I'll see you all a little later...

S&FS

Sunday, April 21, 2013

Mystic Manor: Not A Mansion, Just an Awesome Stand Alone Attraction

   Welcome, Foolish Mortals...

   Today, we are going to cover a very current, very controversial topic. Well, okay, it may not be as controversial as the interactive queue updates, but in my eyes, it's controversial. Today, we are going to explore Mystic Manor; something I have said time and time again on various S&FS media outlets that our site will not cover. Let me restate that much used phrase. We will only cover it for instances because it's a "related attraction or medium", not a Mansion, and that's the whole reason why we're going to look at it today. Because it's not a Mansion. I'm not against it like I used to be, but that's only come to light very, very recently. I have very strong opinions about it, and much like the others who blog about my local Mansion in Orlando without ever visiting it and trying to make a point about how terrible something is. I'm going to be a hypocrite and do the same thing.. well, sort of. I'm going to post strong opinions about something I've never seen in person, and am only relying on videos and images to piece together my strong opinion. Unlike the other bloggers though, I'm not going to force you to agree with me. I just want to make a point, and you can choose if you want to agree or not. But because I strongly believe in my point on mystic point, this blog post may be a bit bias. I've never been to Hong Kong Disneyland before, nor do I have any plans in the foreseeable future to do so. You'll understand why momentarily. Let's begin.

   I don't want to sound overly negative throughout this entire post because that is no longer my mindset on the subject of Mystic Manor, but we can being this post on a sour note and get a little more positive as we reach the end. I feel like this is the perfect opportunity to address some issues about the park in which this ride exists without giving the issues their own highly negative post to exist in. Our story begins before Mystic Manor even made it's first appearance on a drawing board. Back in September of 2005 when Hong Kong Disneyland first opened, let's face the facts. It was the lamest Disneyland Park on paper at the time when it opened. When Disneyland opened, it was an innovative concept, and the fact that it lacked any big rides was completely okay because at the time, no one really knew what a Disneyland was; other then those in the company who had been working on it for so long. When Walt Disney World opened, the map was far from the full day's experience of today. But it had major E-Ticket attractions like the Haunted Mansion and 20,000 Leagues Under the Sea, drastically improved versions of Disneyland rides that were not even present at the time when the original first opened. Tokyo Disneyland opened with a great amount of big name rides. Even more big name rides debuted on opening day at Euro Disneyland, later renamed Disneyland Paris. But Hong Kong Disneyland was a dud in terms of what it opened with on paper in comparison to the previous two parks.

   You have condensed versions of four lands. No Frontierland in sight.
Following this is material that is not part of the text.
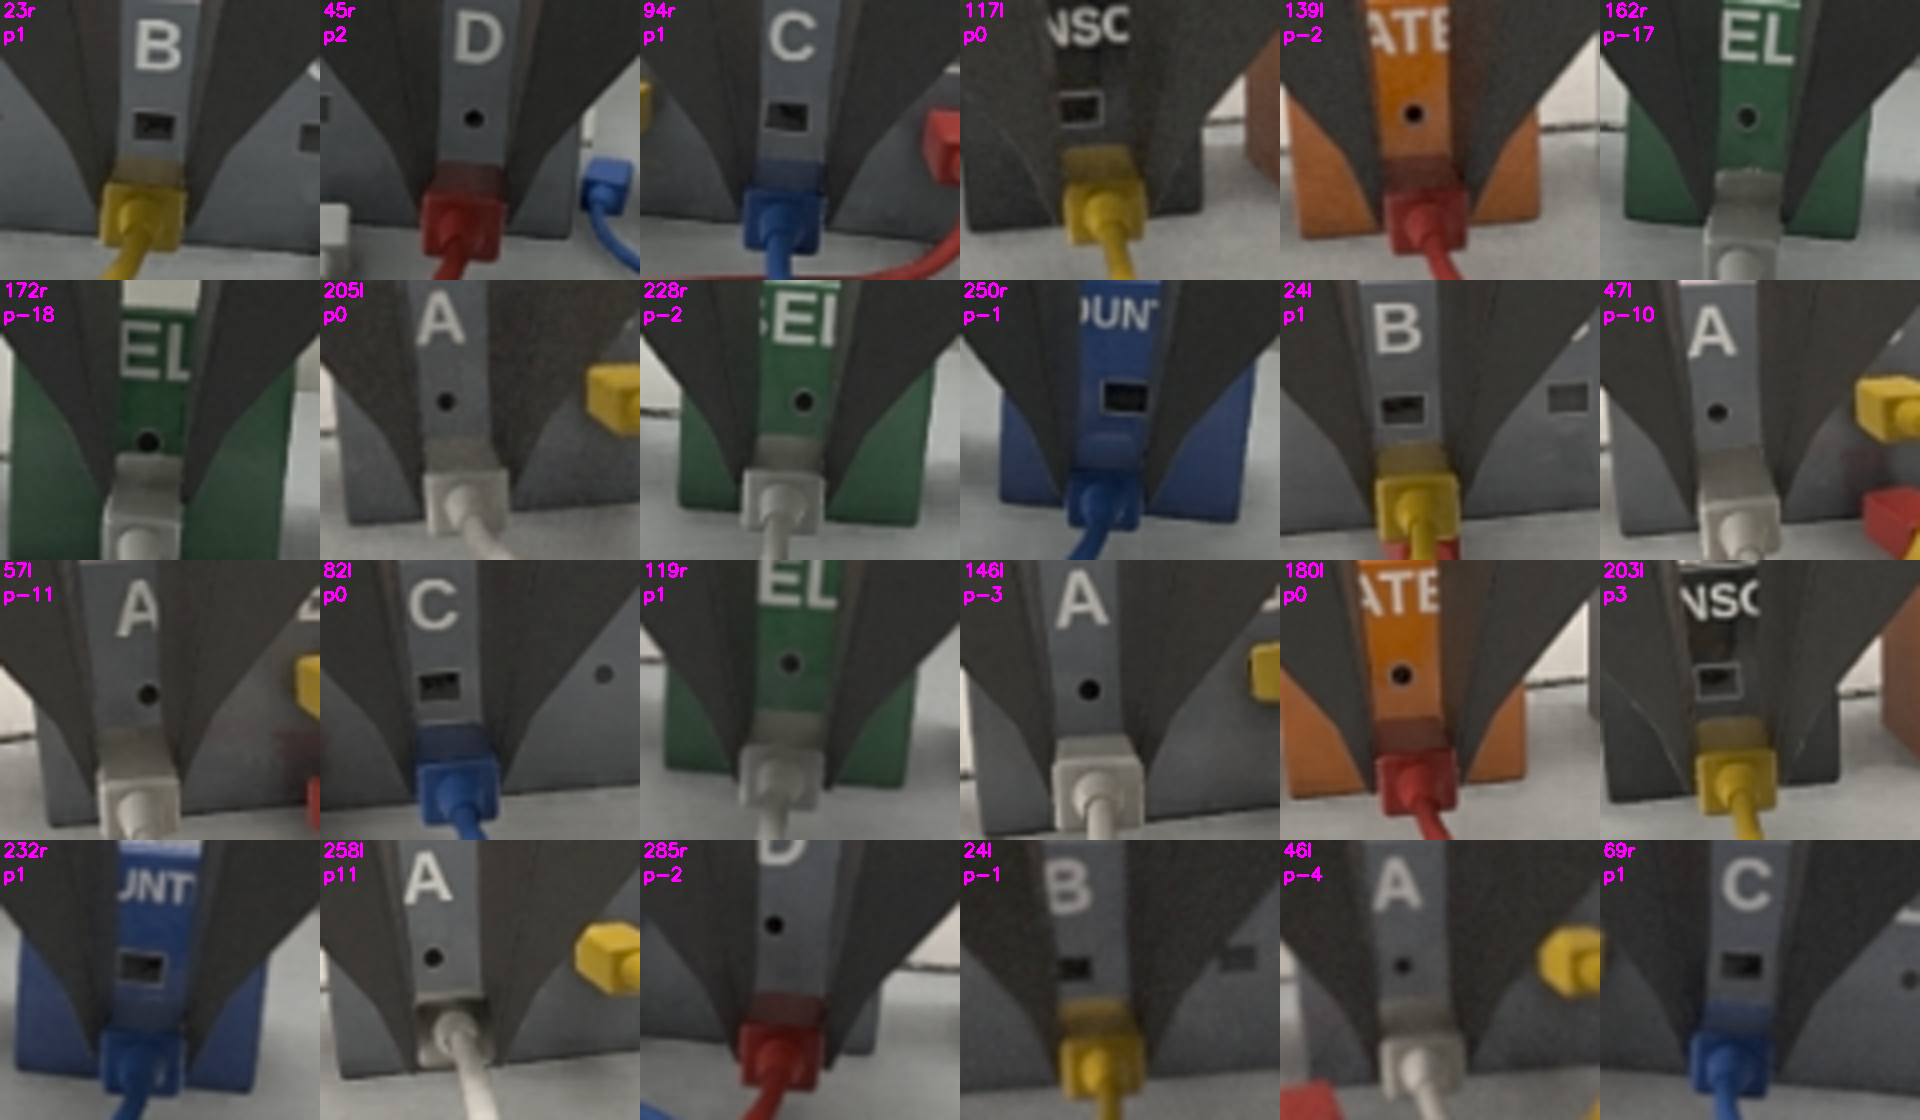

Just Main Street USA, Fantasyland, Adventureland, Tomorrowland, and... yeah, that's it... short list, eh? And you're only big name attractions were it's a Small World, Space Mountain, and if you want to count it, a heavily modified version of Jungle Cruise. The park's opening day turned out to be a repeat of  Disneyland's Black Sunday all over again. The park ran out of burgers, and lines for food around the park equaled that of those in queue for Space Mountain. But all the issues with lack of major attractions and space stem down to one major mistake when planing the fifth Disneyland park: a crescent shape hill that the designers just had to work into the backdrop. It's that hill that caused all of the additional attractions added to the park to be squeezed outside the berm, because they built the railroad around the tiny little park they debuted on opening day. Thus, an effort has been made to squeeze in mutated versions of various missing classics.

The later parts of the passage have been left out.